The Citicorp credit facility matures on March 23, 2014, and is repayable in seven annual installments with each of the first six
installments to be paid on each anniversary of the closing date in an amount equal to 1% of the initial aggregate principal amount of
the loan and the final installment to be paid on the maturity date in the amount of the full remaining balance of the loan.
In addition, the Citicorp credit facility requires certain mandatory prepayments upon the occurrence of specified events, establishes
certain financial covenants, including minimum cash requirements and maintenance of certain minimum ratios, contains customary
affirmative covenants and negative covenants and contains customary events of default. The Citicorp credit facility requires the
Company to maintain consolidated unrestricted cash and cash equivalents of not less than $850 million, with not less than
$750 million (subject to partial reductions upon certain reductions in the outstanding principal amount of the loan) of that amount
held in accounts subject to control agreements, which would become restricted for use by the Company if certain adverse events
occur per the terms of the agreement.
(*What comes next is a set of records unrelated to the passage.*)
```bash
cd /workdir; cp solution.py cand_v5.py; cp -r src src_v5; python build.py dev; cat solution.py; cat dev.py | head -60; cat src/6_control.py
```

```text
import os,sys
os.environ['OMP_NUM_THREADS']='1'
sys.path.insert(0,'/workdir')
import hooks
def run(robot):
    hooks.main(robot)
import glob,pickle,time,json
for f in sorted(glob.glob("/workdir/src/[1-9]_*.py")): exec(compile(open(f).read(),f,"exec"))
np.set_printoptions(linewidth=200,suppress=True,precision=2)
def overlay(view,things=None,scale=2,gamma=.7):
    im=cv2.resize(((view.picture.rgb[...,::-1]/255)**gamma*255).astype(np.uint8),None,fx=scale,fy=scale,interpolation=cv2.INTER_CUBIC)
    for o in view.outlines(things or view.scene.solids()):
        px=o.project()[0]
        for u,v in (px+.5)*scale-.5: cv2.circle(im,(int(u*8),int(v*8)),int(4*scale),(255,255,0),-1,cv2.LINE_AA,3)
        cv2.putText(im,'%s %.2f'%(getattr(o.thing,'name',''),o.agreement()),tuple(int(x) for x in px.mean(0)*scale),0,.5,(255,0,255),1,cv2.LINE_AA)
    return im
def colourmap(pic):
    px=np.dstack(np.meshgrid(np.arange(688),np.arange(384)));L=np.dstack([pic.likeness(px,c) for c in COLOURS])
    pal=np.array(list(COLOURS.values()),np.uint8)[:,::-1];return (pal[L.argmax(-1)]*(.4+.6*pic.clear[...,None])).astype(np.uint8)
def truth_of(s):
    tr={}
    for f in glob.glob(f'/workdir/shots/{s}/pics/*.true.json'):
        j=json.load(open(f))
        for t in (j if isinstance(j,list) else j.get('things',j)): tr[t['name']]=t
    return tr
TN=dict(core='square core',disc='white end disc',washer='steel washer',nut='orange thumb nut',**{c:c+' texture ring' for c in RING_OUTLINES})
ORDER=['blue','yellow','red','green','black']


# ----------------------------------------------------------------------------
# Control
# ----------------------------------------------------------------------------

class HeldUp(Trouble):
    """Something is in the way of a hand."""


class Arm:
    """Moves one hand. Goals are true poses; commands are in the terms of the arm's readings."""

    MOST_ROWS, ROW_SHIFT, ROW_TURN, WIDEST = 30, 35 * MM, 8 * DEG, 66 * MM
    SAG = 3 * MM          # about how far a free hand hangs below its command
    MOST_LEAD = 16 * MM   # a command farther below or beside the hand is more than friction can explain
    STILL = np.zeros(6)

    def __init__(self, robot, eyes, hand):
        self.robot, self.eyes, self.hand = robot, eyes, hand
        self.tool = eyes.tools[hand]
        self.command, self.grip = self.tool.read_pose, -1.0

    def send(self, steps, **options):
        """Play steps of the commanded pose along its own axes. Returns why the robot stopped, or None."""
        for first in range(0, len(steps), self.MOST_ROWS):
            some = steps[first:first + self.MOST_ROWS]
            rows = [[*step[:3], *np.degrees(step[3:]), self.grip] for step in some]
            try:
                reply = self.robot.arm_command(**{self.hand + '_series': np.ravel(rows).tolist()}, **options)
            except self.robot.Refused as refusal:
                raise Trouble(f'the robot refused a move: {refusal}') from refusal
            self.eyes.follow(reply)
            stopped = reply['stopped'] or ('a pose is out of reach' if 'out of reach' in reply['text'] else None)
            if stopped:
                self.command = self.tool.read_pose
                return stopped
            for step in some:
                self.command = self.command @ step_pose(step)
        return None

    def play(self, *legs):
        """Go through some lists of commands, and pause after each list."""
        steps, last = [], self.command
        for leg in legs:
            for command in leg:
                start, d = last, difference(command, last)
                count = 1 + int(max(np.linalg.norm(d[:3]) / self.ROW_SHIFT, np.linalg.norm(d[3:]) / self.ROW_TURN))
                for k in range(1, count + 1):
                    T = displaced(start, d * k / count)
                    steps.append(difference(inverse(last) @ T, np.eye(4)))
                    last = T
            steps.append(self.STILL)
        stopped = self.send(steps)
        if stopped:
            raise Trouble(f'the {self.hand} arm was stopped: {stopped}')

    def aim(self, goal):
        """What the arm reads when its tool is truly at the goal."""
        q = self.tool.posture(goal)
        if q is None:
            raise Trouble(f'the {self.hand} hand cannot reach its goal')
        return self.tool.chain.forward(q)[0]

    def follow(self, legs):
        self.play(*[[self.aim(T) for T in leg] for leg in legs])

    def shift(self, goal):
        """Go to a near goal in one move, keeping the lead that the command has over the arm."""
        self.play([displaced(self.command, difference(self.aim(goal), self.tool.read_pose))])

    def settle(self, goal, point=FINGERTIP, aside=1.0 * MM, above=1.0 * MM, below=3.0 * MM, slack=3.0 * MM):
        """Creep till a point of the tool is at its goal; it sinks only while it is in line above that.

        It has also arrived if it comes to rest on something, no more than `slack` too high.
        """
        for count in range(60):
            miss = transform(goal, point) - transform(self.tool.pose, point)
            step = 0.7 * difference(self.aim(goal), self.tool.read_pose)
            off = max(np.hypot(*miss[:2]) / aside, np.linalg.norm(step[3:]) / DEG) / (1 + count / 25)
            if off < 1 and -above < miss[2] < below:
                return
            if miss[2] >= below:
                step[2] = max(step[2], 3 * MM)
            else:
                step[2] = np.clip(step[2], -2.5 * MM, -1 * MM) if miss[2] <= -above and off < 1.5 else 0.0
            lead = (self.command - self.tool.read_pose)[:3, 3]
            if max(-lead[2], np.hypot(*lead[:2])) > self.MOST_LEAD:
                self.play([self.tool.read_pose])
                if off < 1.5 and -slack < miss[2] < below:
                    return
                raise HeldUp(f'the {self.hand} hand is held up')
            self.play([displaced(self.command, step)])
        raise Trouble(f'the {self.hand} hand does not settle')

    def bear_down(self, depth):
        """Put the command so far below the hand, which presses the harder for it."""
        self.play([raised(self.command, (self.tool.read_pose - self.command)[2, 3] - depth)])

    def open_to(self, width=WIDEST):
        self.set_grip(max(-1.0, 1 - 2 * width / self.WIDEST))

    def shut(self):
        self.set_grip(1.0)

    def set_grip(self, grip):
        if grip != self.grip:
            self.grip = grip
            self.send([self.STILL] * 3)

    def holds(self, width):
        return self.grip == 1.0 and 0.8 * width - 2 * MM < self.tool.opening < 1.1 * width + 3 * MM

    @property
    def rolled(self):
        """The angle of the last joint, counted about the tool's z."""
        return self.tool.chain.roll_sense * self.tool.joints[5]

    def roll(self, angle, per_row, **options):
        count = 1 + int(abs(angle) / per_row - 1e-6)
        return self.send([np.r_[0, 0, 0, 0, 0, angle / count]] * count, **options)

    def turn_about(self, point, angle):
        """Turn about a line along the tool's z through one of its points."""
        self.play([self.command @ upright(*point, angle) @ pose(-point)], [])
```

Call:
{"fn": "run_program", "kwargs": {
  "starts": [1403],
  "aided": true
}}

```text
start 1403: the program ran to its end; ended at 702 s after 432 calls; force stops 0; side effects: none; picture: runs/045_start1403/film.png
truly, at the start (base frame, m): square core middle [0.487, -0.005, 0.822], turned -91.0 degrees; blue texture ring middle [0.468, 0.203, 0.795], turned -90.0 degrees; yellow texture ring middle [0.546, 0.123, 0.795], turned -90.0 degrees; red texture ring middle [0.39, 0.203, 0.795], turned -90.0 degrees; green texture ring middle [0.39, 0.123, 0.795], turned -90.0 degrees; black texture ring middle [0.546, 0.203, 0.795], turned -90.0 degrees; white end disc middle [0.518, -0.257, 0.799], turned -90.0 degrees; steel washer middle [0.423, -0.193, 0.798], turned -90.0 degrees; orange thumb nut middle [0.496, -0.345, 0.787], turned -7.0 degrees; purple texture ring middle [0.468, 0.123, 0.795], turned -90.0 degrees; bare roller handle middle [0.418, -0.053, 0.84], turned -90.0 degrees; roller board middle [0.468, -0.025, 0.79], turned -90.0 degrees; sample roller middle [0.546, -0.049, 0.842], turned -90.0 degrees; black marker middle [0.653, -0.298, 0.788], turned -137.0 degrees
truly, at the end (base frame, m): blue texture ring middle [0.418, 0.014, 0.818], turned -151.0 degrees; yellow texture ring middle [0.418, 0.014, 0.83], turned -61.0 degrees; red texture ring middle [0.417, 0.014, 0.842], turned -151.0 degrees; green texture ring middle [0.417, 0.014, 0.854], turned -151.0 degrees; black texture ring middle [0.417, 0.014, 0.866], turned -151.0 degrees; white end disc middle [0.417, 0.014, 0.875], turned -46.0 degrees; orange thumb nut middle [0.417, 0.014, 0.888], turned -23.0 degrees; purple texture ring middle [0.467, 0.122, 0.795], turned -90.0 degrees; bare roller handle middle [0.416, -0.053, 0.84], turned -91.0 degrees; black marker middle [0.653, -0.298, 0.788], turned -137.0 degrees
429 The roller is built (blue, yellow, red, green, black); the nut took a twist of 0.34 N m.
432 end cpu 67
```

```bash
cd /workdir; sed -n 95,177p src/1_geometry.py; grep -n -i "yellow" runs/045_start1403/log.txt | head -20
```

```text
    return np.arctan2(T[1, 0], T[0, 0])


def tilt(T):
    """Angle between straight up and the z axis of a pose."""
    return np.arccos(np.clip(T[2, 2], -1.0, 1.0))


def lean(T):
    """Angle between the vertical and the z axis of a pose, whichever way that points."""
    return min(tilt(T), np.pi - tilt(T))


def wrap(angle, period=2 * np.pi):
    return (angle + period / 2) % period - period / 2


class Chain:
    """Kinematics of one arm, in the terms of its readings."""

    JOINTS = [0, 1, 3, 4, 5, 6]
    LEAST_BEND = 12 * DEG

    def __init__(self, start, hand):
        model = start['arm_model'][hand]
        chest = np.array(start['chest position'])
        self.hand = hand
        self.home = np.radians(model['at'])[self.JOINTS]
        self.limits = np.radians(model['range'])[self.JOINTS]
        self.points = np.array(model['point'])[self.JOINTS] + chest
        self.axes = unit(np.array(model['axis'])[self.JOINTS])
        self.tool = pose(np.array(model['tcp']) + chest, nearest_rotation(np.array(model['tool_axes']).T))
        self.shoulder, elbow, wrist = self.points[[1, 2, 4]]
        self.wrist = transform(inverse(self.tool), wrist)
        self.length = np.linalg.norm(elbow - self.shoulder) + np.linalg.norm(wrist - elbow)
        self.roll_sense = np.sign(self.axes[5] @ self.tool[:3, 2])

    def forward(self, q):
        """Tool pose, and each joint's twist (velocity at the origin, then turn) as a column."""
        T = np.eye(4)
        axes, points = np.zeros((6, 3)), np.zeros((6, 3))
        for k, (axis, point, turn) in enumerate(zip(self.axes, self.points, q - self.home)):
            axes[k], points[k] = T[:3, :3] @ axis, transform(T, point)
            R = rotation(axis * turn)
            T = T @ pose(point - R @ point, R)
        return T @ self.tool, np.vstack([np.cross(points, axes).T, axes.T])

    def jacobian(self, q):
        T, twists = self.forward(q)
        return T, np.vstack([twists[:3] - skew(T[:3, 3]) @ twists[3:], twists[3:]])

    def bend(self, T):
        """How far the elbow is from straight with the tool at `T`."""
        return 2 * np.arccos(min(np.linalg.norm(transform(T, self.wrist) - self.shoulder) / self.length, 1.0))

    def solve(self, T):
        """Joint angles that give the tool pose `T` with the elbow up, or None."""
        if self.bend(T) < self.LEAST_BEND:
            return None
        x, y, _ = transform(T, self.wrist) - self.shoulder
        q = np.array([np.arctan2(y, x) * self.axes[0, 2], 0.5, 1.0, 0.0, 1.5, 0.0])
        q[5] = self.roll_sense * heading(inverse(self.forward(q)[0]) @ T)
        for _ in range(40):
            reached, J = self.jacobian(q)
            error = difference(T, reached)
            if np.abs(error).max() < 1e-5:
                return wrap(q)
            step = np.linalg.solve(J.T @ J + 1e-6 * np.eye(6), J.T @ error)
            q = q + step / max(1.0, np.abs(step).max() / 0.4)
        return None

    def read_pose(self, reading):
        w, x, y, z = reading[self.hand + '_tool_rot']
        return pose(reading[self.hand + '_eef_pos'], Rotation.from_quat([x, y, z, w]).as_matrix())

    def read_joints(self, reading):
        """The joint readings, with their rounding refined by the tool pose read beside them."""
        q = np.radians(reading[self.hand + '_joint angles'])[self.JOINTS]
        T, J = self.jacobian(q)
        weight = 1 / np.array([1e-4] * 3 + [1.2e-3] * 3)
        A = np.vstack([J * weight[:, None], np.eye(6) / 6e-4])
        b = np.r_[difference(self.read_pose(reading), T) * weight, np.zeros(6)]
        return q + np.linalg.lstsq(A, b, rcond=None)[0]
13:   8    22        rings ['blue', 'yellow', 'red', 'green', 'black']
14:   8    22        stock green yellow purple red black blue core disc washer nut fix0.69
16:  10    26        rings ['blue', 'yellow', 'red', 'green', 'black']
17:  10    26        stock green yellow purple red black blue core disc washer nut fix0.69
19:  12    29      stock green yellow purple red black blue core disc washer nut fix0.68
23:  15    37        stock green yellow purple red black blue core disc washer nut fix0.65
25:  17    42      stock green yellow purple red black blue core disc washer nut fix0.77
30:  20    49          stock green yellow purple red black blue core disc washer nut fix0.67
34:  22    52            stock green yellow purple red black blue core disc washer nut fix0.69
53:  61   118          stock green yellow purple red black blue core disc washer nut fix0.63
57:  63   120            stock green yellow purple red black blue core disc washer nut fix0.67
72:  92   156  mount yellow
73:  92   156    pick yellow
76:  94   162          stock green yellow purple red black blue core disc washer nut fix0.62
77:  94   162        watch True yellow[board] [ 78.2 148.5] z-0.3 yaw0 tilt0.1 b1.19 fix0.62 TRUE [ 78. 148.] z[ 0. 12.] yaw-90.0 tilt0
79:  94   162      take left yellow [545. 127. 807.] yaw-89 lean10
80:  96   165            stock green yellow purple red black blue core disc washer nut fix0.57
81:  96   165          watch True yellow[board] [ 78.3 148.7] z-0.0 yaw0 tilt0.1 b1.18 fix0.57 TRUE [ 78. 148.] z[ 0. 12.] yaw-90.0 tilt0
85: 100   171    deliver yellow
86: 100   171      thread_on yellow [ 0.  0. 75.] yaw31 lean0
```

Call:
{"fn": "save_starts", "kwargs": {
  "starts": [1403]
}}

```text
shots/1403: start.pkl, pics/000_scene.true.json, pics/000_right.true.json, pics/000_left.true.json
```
In addition, the Citicorp credit facility amendment provides that the Company may issue debt
in the future with a second lien on the assets pledged as collateral under the Citicorp credit facility.
(b) The following are the significant secured financing agreements entered into in 2009:
US Airways borrowed $825 million in 2009 to finance Airbus aircraft deliveries through a combination of facility agreements and
manufacturer backstop financing. These financings bear interest at a rate of LIBOR plus an applicable margin and contain default
provisions and other covenants that are typical in the industry.
US Airways borrowed an additional $120 million in 2009 under its spare parts loan agreement. The spare parts loan agreement
bears interest at a rate of LIBOR plus a margin per annum and is secured by a first priority security interest in substantially all of US
Airways' rotable, repairable and expendable aircraft spare parts. The spare parts loan agreement matures on October 20, 2014.
In 2009, US Airways sold 10 of its Embraer 190 aircraft to Republic. In connection with this transaction, Republic assumed
$216 million of debt outstanding on the 10 Embraer 190 aircraft and US Airways was released from its obligations associated with
the debt assumed.
(c) The equipment notes underlying these EETCs are the direct obligations of US Airways and cover the financing of 19 aircraft. See
Note 9(c) for further discussion.
(d) In September 2005, US Airways entered into an agreement with Republic to sell and leaseback certain of its commuter slots at
Ronald Reagan Washington National Airport and New York LaGuardia Airport. US Airways continues to hold the right to
repurchase the slots anytime after the second anniversary of the slot sale-leaseback transaction. These transactions were accounted
for as secured financings. Installments are due monthly through 2015. In December 2006, Republic and US Airways modified terms
of the agreement to conform to subsequent regulatory changes at LaGuardia, and the LaGuardia slots were returned to US Airways.
The need for a subsequent modification was fully contemplated in the original agreement.